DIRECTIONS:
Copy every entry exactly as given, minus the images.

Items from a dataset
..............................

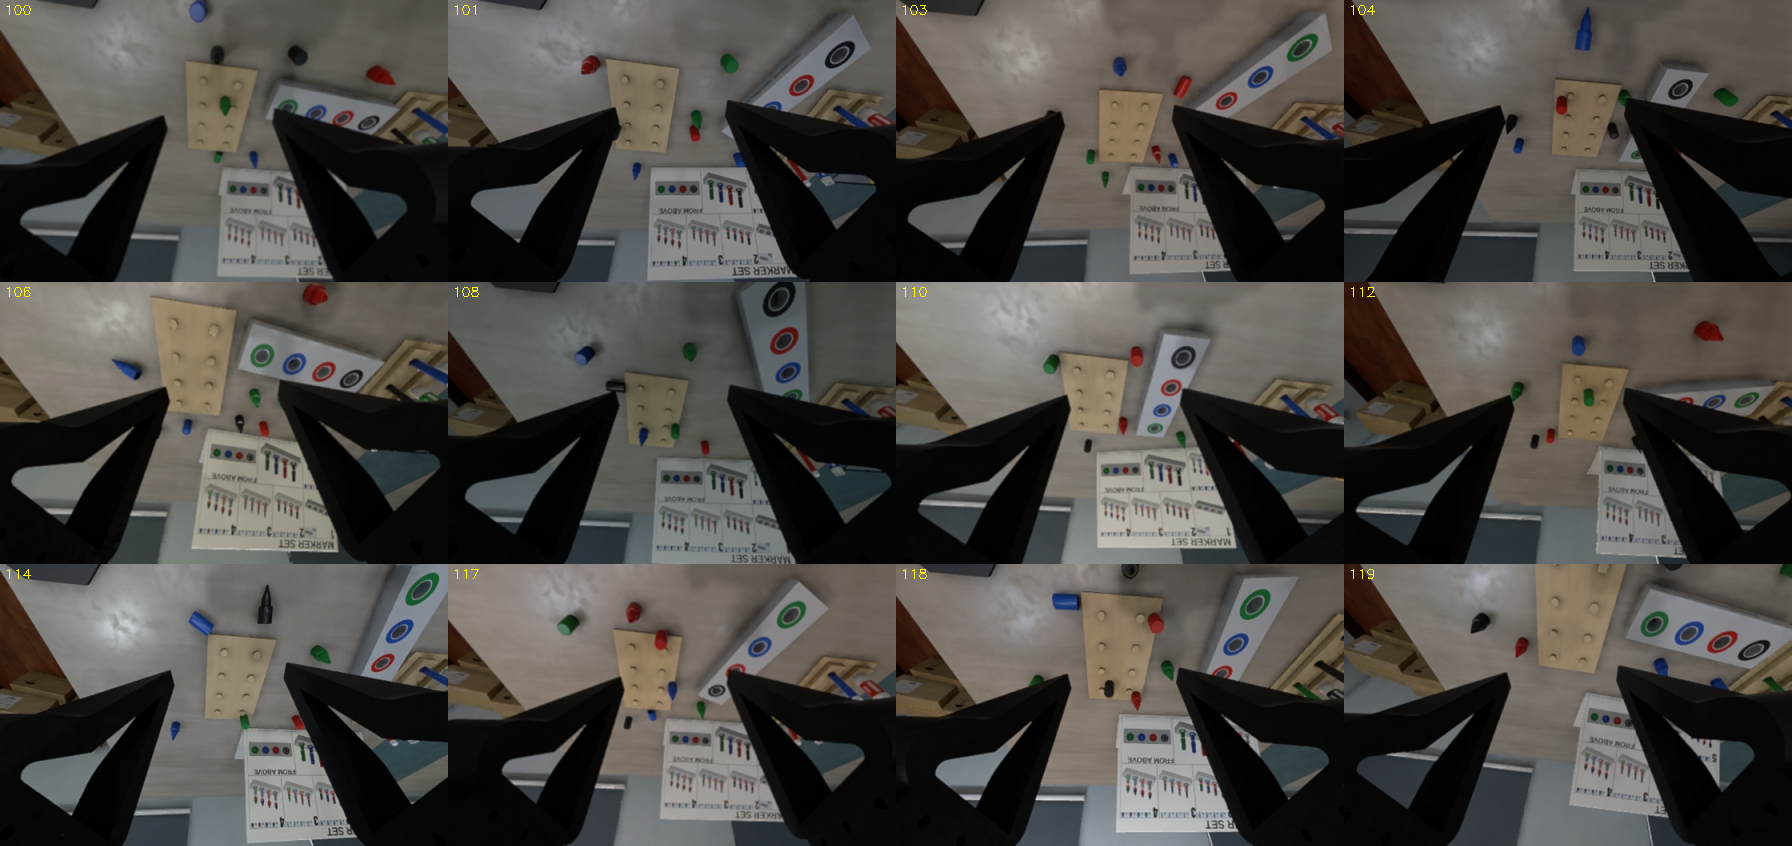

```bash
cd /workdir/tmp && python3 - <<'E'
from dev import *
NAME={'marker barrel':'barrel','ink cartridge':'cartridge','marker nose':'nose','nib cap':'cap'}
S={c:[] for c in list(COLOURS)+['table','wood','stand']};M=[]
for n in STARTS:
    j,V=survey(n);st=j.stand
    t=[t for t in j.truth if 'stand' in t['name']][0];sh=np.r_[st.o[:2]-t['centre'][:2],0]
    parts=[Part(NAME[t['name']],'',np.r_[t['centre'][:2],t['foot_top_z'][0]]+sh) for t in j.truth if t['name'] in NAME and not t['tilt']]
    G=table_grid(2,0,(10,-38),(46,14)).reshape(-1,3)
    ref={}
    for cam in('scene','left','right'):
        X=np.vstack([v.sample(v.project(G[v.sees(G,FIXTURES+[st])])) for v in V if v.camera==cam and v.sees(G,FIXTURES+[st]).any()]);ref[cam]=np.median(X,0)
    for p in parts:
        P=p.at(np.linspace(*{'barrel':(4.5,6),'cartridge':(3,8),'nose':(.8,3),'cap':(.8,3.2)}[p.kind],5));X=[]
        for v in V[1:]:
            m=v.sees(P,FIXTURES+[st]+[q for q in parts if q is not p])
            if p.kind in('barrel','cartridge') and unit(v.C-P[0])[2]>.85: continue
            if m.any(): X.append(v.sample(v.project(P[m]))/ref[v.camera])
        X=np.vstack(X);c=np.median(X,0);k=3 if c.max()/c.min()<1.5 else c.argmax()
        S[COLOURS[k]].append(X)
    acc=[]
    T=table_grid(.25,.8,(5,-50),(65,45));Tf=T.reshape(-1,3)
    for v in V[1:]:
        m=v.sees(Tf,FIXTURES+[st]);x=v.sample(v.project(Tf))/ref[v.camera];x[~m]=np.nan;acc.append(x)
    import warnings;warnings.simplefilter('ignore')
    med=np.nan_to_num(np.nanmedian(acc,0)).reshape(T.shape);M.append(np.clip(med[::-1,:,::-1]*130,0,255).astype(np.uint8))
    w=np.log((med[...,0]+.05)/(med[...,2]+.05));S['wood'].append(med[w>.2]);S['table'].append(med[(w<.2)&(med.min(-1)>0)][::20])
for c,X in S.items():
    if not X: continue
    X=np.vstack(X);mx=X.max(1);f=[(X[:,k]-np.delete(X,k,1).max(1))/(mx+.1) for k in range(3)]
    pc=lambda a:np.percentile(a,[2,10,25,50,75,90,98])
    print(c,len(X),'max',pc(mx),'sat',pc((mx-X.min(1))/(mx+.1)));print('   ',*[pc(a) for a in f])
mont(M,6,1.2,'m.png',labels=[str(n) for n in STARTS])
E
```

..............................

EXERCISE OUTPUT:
```bash
cd /workdir/tmp && python3 - <<'E'
from dev import *
NAME={'marker barrel':'barrel','ink cartridge':'cartridge','marker nose':'nose','nib cap':'cap'}
S={c:[] for c in list(COLOURS)+['table','wood','stand']};M=[]
for n in STARTS:
    j,V=survey(n);st=j.stand
    t=[t for t in j.truth if 'stand' in t['name']][0];sh=np.r_[st.o[:2]-t['centre'][:2],0]
    parts=[Part(NAME[t['name']],'',np.r_[t['centre'][:2],t['foot_top_z'][0]]+sh) for t in j.truth if t['name'] in NAME and not t['tilt']]
    G=table_grid(2,0,(10,-38),(46,14)).reshape(-1,3)
    ref={}
    for cam in('scene','left','right'):
        X=np.vstack([v.sample(v.project(G[v.sees(G,FIXTURES+[st])])) for v in V if v.camera==cam and v.sees(G,FIXTURES+[st]).any()]);ref[cam]=np.median(X,0)
    for p in parts:
        P=p.at(np.linspace(*{'barrel':(4.5,6),'cartridge':(3,8),'nose':(.8,3),'cap':(.8,3.2)}[p.kind],5));X=[]
        for v in V[1:]:
            m=v.sees(P,FIXTURES+[st]+[q for q in parts if q is not p])
            if p.kind in('barrel','cartridge') and unit(v.C-P[0])[2]>.85: continue
            if m.any(): X.append(v.sample(v.project(P[m]))/ref[v.camera])
        X=np.vstack(X);c=np.median(X,0);k=3 if c.max()/c.min()<1.5 else c.argmax()
        S[COLOURS[k]].append(X)
    acc=[]
    T=table_grid(.25,.8,(5,-50),(65,45));Tf=T.reshape(-1,3)
    for v in V[1:]:
        m=v.sees(Tf,FIXTURES+[st]);x=v.sample(v.project(Tf))/ref[v.camera];x[~m]=np.nan;acc.append(x)
    import warnings;warnings.simplefilter('ignore')
    med=np.nan_to_num(np.nanmedian(acc,0)).reshape(T.shape);M.append(np.clip(med[::-1,:,::-1]*130,0,255).astype(np.uint8))
    w=np.log((med[...,0]+.05)/(med[...,2]+.05));S['wood'].append(med[w>.2]);S['table'].append(med[(w<.2)&(med.min(-1)>0)][::20])
for c,X in S.items():
    if not X: continue
    X=np.vstack(X);mx=X.max(1);f=[(X[:,k]-np.delete(X,k,1).max(1))/(mx+.1) for k in range(3)]
    pc=lambda a:np.percentile(a,[2,10,25,50,75,90,98])
    print(c,len(X),'max',pc(mx),'sat',pc((mx-X.min(1))/(mx+.1)));print('   ',*[pc(a) for a in f])
mont(M,6,1.2,'m.png',labels=[str(n) for n in STARTS])
E
```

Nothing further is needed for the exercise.